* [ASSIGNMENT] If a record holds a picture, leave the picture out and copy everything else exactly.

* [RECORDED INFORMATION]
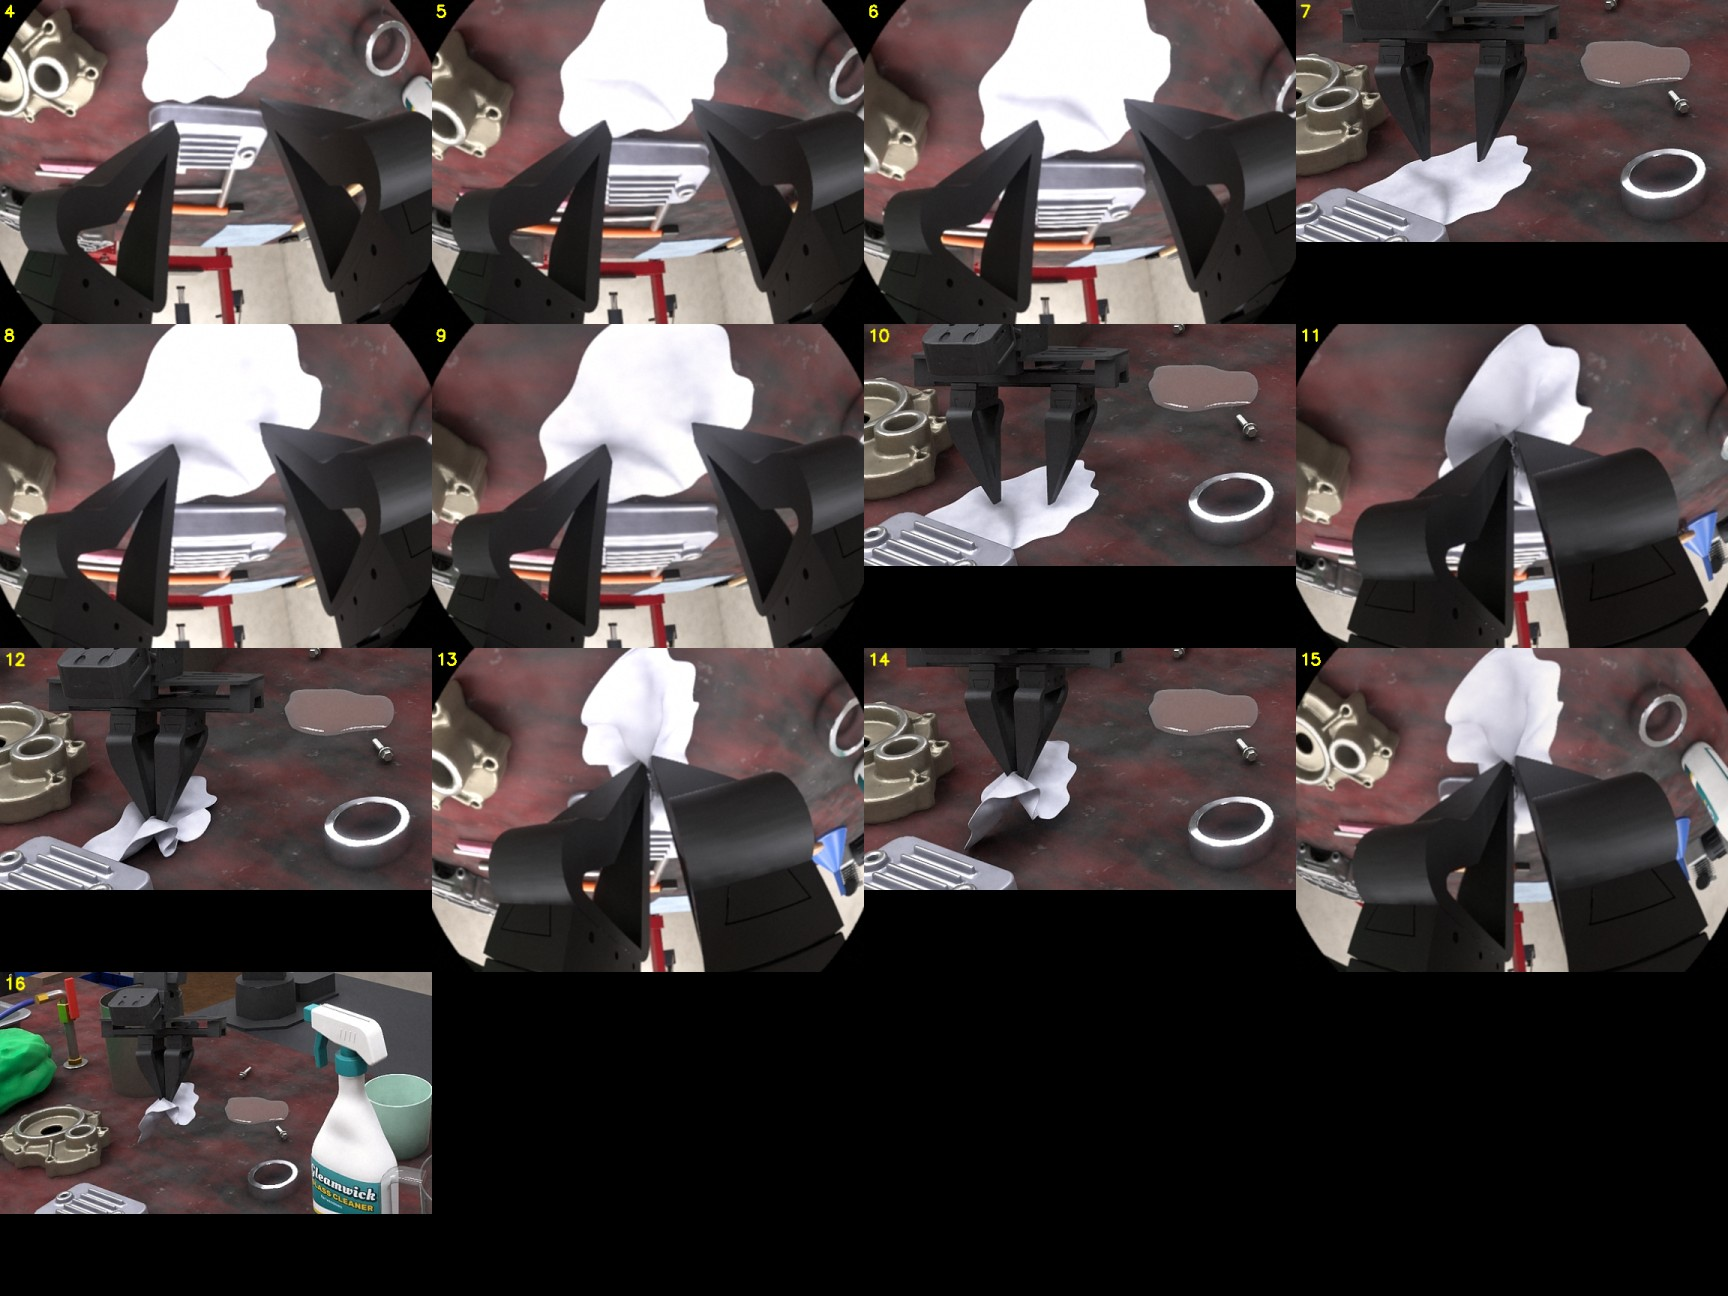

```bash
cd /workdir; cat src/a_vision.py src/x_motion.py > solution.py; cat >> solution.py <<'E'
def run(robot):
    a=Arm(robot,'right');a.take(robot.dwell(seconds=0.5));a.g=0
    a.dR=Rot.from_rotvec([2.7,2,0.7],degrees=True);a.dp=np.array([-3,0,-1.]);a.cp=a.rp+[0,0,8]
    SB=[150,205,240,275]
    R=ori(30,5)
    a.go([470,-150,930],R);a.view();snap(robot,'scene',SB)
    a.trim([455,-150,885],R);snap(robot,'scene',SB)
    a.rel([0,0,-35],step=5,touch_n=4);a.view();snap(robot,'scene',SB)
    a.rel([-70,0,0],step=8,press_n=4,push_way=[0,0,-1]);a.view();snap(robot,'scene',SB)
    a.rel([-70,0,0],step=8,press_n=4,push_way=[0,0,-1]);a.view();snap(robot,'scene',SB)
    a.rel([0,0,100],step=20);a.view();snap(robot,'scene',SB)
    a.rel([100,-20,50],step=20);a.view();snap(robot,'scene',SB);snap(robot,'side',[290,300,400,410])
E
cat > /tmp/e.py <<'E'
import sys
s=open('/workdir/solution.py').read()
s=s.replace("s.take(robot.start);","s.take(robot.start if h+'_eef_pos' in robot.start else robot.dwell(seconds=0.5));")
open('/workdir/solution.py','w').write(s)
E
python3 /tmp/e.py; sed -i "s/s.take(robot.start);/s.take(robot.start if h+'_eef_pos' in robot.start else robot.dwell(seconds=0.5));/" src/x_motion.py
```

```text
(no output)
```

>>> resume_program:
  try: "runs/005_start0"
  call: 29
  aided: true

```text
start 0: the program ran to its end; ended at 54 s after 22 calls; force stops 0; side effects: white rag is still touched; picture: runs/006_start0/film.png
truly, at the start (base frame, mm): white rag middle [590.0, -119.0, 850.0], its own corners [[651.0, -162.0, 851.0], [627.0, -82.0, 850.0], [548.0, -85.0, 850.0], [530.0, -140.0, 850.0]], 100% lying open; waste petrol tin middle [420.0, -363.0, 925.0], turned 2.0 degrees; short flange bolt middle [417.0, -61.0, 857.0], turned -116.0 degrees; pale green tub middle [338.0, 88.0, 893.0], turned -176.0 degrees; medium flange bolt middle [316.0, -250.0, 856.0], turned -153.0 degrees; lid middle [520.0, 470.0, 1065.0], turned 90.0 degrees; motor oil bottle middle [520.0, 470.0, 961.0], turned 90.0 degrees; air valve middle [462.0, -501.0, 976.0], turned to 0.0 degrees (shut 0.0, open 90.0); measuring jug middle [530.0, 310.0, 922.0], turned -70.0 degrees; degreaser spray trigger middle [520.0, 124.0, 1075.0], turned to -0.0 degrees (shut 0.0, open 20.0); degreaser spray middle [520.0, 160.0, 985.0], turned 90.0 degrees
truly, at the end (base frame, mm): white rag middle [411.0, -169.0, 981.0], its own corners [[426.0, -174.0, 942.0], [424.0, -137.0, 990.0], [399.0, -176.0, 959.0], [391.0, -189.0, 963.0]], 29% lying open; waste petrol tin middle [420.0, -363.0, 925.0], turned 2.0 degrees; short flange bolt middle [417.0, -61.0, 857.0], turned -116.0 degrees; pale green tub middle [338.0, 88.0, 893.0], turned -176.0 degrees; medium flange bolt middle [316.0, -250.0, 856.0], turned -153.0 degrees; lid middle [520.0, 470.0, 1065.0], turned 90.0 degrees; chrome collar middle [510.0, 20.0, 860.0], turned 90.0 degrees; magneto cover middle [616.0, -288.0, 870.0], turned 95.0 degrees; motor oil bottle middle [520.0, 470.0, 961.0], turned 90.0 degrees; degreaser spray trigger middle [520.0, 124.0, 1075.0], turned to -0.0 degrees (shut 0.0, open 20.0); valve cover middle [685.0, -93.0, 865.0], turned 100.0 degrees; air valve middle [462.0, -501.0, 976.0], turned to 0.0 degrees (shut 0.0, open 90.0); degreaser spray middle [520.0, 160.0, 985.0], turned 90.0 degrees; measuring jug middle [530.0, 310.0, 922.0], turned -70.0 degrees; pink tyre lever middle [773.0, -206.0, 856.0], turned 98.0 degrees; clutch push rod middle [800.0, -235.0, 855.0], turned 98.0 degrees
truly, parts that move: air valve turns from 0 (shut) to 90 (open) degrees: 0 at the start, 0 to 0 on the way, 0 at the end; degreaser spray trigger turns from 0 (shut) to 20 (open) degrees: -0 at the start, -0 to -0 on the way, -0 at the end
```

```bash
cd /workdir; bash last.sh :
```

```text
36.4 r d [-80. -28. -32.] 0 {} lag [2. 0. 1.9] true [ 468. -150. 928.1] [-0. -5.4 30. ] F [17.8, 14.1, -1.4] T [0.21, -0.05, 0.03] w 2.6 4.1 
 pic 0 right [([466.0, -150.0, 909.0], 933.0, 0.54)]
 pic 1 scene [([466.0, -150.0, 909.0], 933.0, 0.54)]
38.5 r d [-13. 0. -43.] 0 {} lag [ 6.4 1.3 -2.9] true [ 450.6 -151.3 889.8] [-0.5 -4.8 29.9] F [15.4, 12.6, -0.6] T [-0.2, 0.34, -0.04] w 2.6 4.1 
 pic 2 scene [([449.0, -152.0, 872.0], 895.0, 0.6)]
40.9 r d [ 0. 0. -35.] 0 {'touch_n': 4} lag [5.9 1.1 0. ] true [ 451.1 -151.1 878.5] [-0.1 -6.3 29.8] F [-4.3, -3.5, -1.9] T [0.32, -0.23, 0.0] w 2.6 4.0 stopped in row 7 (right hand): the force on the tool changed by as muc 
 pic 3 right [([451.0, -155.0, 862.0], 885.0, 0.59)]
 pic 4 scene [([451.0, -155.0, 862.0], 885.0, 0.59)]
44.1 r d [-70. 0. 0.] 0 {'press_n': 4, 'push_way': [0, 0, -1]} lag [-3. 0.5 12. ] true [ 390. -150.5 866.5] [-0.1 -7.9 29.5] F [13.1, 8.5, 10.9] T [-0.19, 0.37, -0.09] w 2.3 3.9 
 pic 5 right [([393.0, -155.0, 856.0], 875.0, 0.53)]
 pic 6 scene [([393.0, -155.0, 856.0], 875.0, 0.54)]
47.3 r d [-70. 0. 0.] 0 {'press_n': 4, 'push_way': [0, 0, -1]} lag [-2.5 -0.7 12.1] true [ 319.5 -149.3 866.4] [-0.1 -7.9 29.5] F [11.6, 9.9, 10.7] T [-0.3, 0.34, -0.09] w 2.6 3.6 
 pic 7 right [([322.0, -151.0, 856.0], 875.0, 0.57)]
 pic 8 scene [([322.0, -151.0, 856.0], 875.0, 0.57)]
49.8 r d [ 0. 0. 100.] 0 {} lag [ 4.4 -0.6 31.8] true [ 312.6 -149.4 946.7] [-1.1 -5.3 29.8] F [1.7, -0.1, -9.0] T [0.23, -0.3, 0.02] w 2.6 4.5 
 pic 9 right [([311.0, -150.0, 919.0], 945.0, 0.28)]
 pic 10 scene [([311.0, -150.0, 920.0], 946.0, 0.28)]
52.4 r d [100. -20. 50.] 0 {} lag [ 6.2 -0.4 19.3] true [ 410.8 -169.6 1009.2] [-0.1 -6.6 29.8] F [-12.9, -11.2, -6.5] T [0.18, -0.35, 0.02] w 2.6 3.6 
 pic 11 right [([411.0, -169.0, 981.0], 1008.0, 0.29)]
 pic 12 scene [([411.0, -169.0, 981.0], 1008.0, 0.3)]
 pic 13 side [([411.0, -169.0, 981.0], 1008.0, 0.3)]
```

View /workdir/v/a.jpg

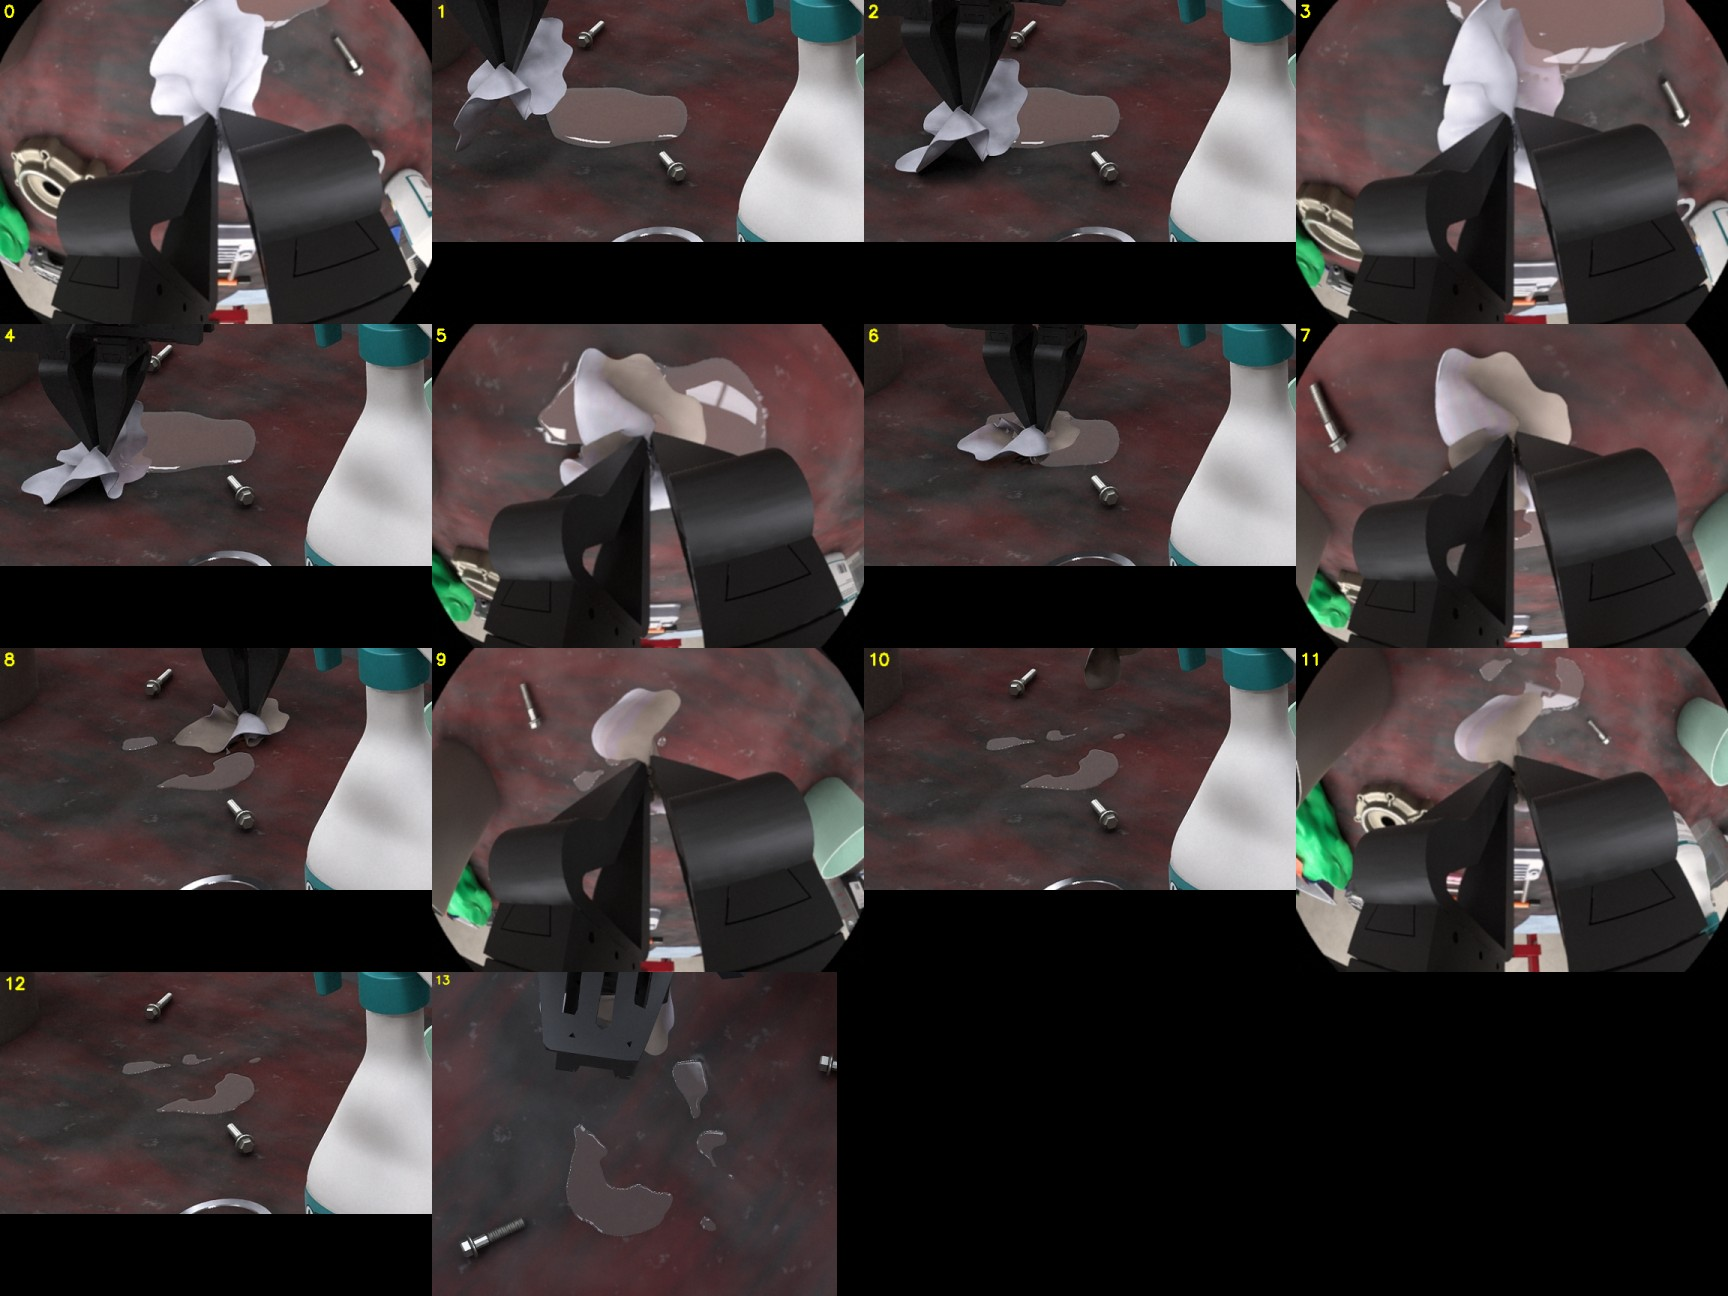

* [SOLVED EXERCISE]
```bash
cd /workdir; cat src/a_vision.py src/x_motion.py > solution.py; cat >> solution.py <<'E'
def run(robot):
    a=Arm(robot,'right');a.take(robot.dwell(seconds=0.5));a.g=0
    a.dR=Rot.from_rotvec([2.7,2,0.7],degrees=True);a.dp=np.array([-3,0,-1.]);a.cp=a.rp+[0,0,8]
    SB=[150,205,240,275]
    R=ori(30,5)
    a.go([470,-150,930],R);a.view();snap(robot,'scene',SB)
    a.trim([455,-150,885],R);snap(robot,'scene',SB)
    a.rel([0,0,-35],step=5,touch_n=4);a.view();snap(robot,'scene',SB)
    a.rel([-70,0,0],step=8,press_n=4,push_way=[0,0,-1]);a.view();snap(robot,'scene',SB)
    a.rel([-70,0,0],step=8,press_n=4,push_way=[0,0,-1]);a.view();snap(robot,'scene',SB)
    a.rel([0,0,100],step=20);a.view();snap(robot,'scene',SB)
    a.rel([100,-20,50],step=20);a.view();snap(robot,'scene',SB);snap(robot,'side',[290,300,400,410])
E
cat > /tmp/e.py <<'E'
import sys
s=open('/workdir/solution.py').read()
s=s.replace("s.take(robot.start);","s.take(robot.start if h+'_eef_pos' in robot.start else robot.dwell(seconds=0.5));")
open('/workdir/solution.py','w').write(s)
E
python3 /tmp/e.py; sed -i "s/s.take(robot.start);/s.take(robot.start if h+'_eef_pos' in robot.start else robot.dwell(seconds=0.5));/" src/x_motion.py
```

```text
(no output)
```

>>> resume_program:
  try: "runs/005_start0"
  call: 29
  aided: true

```text
start 0: the program ran to its end; ended at 54 s after 22 calls; force stops 0; side effects: white rag is still touched; picture: runs/006_start0/film.png
truly, at the start (base frame, mm): white rag middle [590.0, -119.0, 850.0], its own corners [[651.0, -162.0, 851.0], [627.0, -82.0, 850.0], [548.0, -85.0, 850.0], [530.0, -140.0, 850.0]], 100% lying open; waste petrol tin middle [420.0, -363.0, 925.0], turned 2.0 degrees; short flange bolt middle [417.0, -61.0, 857.0], turned -116.0 degrees; pale green tub middle [338.0, 88.0, 893.0], turned -176.0 degrees; medium flange bolt middle [316.0, -250.0, 856.0], turned -153.0 degrees; lid middle [520.0, 470.0, 1065.0], turned 90.0 degrees; motor oil bottle middle [520.0, 470.0, 961.0], turned 90.0 degrees; air valve middle [462.0, -501.0, 976.0], turned to 0.0 degrees (shut 0.0, open 90.0); measuring jug middle [530.0, 310.0, 922.0], turned -70.0 degrees; degreaser spray trigger middle [520.0, 124.0, 1075.0], turned to -0.0 degrees (shut 0.0, open 20.0); degreaser spray middle [520.0, 160.0, 985.0], turned 90.0 degrees
truly, at the end (base frame, mm): white rag middle [411.0, -169.0, 981.0], its own corners [[426.0, -174.0, 942.0], [424.0, -137.0, 990.0], [399.0, -176.0, 959.0], [391.0, -189.0, 963.0]], 29% lying open; waste petrol tin middle [420.0, -363.0, 925.0], turned 2.0 degrees; short flange bolt middle [417.0, -61.0, 857.0], turned -116.0 degrees; pale green tub middle [338.0, 88.0, 893.0], turned -176.0 degrees; medium flange bolt middle [316.0, -250.0, 856.0], turned -153.0 degrees; lid middle [520.0, 470.0, 1065.0], turned 90.0 degrees; chrome collar middle [510.0, 20.0, 860.0], turned 90.0 degrees; magneto cover middle [616.0, -288.0, 870.0], turned 95.0 degrees; motor oil bottle middle [520.0, 470.0, 961.0], turned 90.0 degrees; degreaser spray trigger middle [520.0, 124.0, 1075.0], turned to -0.0 degrees (shut 0.0, open 20.0); valve cover middle [685.0, -93.0, 865.0], turned 100.0 degrees; air valve middle [462.0, -501.0, 976.0], turned to 0.0 degrees (shut 0.0, open 90.0); degreaser spray middle [520.0, 160.0, 985.0], turned 90.0 degrees; measuring jug middle [530.0, 310.0, 922.0], turned -70.0 degrees; pink tyre lever middle [773.0, -206.0, 856.0], turned 98.0 degrees; clutch push rod middle [800.0, -235.0, 855.0], turned 98.0 degrees
truly, parts that move: air valve turns from 0 (shut) to 90 (open) degrees: 0 at the start, 0 to 0 on the way, 0 at the end; degreaser spray trigger turns from 0 (shut) to 20 (open) degrees: -0 at the start, -0 to -0 on the way, -0 at the end
```

```bash
cd /workdir; bash last.sh :
```

```text
36.4 r d [-80. -28. -32.] 0 {} lag [2. 0. 1.9] true [ 468. -150. 928.1] [-0. -5.4 30. ] F [17.8, 14.1, -1.4] T [0.21, -0.05, 0.03] w 2.6 4.1 
 pic 0 right [([466.0, -150.0, 909.0], 933.0, 0.54)]
 pic 1 scene [([466.0, -150.0, 909.0], 933.0, 0.54)]
38.5 r d [-13. 0. -43.] 0 {} lag [ 6.4 1.3 -2.9] true [ 450.6 -151.3 889.8] [-0.5 -4.8 29.9] F [15.4, 12.6, -0.6] T [-0.2, 0.34, -0.04] w 2.6 4.1 
 pic 2 scene [([449.0, -152.0, 872.0], 895.0, 0.6)]
40.9 r d [ 0. 0. -35.] 0 {'touch_n': 4} lag [5.9 1.1 0. ] true [ 451.1 -151.1 878.5] [-0.1 -6.3 29.8] F [-4.3, -3.5, -1.9] T [0.32, -0.23, 0.0] w 2.6 4.0 stopped in row 7 (right hand): the force on the tool changed by as muc 
 pic 3 right [([451.0, -155.0, 862.0], 885.0, 0.59)]
 pic 4 scene [([451.0, -155.0, 862.0], 885.0, 0.59)]
44.1 r d [-70. 0. 0.] 0 {'press_n': 4, 'push_way': [0, 0, -1]} lag [-3. 0.5 12. ] true [ 390. -150.5 866.5] [-0.1 -7.9 29.5] F [13.1, 8.5, 10.9] T [-0.19, 0.37, -0.09] w 2.3 3.9 
 pic 5 right [([393.0, -155.0, 856.0], 875.0, 0.53)]
 pic 6 scene [([393.0, -155.0, 856.0], 875.0, 0.54)]
47.3 r d [-70. 0. 0.] 0 {'press_n': 4, 'push_way': [0, 0, -1]} lag [-2.5 -0.7 12.1] true [ 319.5 -149.3 866.4] [-0.1 -7.9 29.5] F [11.6, 9.9, 10.7] T [-0.3, 0.34, -0.09] w 2.6 3.6 
 pic 7 right [([322.0, -151.0, 856.0], 875.0, 0.57)]
 pic 8 scene [([322.0, -151.0, 856.0], 875.0, 0.57)]
49.8 r d [ 0. 0. 100.] 0 {} lag [ 4.4 -0.6 31.8] true [ 312.6 -149.4 946.7] [-1.1 -5.3 29.8] F [1.7, -0.1, -9.0] T [0.23, -0.3, 0.02] w 2.6 4.5 
 pic 9 right [([311.0, -150.0, 919.0], 945.0, 0.28)]
 pic 10 scene [([311.0, -150.0, 920.0], 946.0, 0.28)]
52.4 r d [100. -20. 50.] 0 {} lag [ 6.2 -0.4 19.3] true [ 410.8 -169.6 1009.2] [-0.1 -6.6 29.8] F [-12.9, -11.2, -6.5] T [0.18, -0.35, 0.02] w 2.6 3.6 
 pic 11 right [([411.0, -169.0, 981.0], 1008.0, 0.29)]
 pic 12 scene [([411.0, -169.0, 981.0], 1008.0, 0.3)]
 pic 13 side [([411.0, -169.0, 981.0], 1008.0, 0.3)]
```

View /workdir/v/a.jpg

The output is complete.